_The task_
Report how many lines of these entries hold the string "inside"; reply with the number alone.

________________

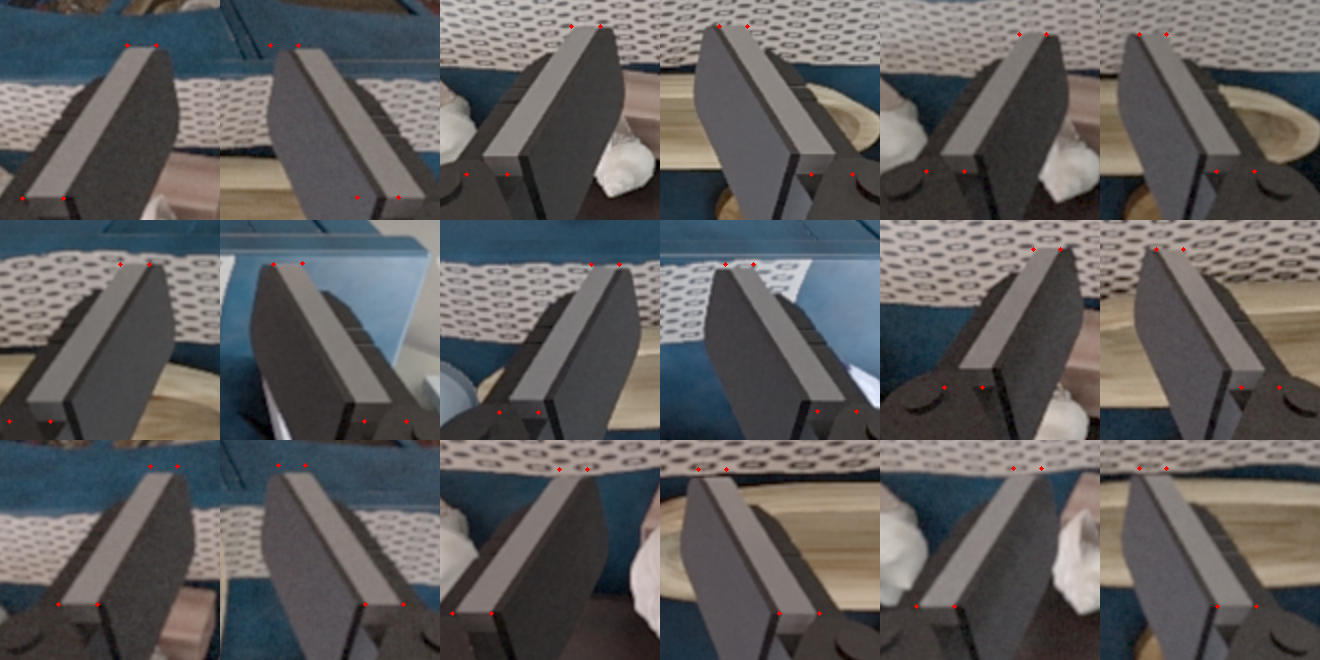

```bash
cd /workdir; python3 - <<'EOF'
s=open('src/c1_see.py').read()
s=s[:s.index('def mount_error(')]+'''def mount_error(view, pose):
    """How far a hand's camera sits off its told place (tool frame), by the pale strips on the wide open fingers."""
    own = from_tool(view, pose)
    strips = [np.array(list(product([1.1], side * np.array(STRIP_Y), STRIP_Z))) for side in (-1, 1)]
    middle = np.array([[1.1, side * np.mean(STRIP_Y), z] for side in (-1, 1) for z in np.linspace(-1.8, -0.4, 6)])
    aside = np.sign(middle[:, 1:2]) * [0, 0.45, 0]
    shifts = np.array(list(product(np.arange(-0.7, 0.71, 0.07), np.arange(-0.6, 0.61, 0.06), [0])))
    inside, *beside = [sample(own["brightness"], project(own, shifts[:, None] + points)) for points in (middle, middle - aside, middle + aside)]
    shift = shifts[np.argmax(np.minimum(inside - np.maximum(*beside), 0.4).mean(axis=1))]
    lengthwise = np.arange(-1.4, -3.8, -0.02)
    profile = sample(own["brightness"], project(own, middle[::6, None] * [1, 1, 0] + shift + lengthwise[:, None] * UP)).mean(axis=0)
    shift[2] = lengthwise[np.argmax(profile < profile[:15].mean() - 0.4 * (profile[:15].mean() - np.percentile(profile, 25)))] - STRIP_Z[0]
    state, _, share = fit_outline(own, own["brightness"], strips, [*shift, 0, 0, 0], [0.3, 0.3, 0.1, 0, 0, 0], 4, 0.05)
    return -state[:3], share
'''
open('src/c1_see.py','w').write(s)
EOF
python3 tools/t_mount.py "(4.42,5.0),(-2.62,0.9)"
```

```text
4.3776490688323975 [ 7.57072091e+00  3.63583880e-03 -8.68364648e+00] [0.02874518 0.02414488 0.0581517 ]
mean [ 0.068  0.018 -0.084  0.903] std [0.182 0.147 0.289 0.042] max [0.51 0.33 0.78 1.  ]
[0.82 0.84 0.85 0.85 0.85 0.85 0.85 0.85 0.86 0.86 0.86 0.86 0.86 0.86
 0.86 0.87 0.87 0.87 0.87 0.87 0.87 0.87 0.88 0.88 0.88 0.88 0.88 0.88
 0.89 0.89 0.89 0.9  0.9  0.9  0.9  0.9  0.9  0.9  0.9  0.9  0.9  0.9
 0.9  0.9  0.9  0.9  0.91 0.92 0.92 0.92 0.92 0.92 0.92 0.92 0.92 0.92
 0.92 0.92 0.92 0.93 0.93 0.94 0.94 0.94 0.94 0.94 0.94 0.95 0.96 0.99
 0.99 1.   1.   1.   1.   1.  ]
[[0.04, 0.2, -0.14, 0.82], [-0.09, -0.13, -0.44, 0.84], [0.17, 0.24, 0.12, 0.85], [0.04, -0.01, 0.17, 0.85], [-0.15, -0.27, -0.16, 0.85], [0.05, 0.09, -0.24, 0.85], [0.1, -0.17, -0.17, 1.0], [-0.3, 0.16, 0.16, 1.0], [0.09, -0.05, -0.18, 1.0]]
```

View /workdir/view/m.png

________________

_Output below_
2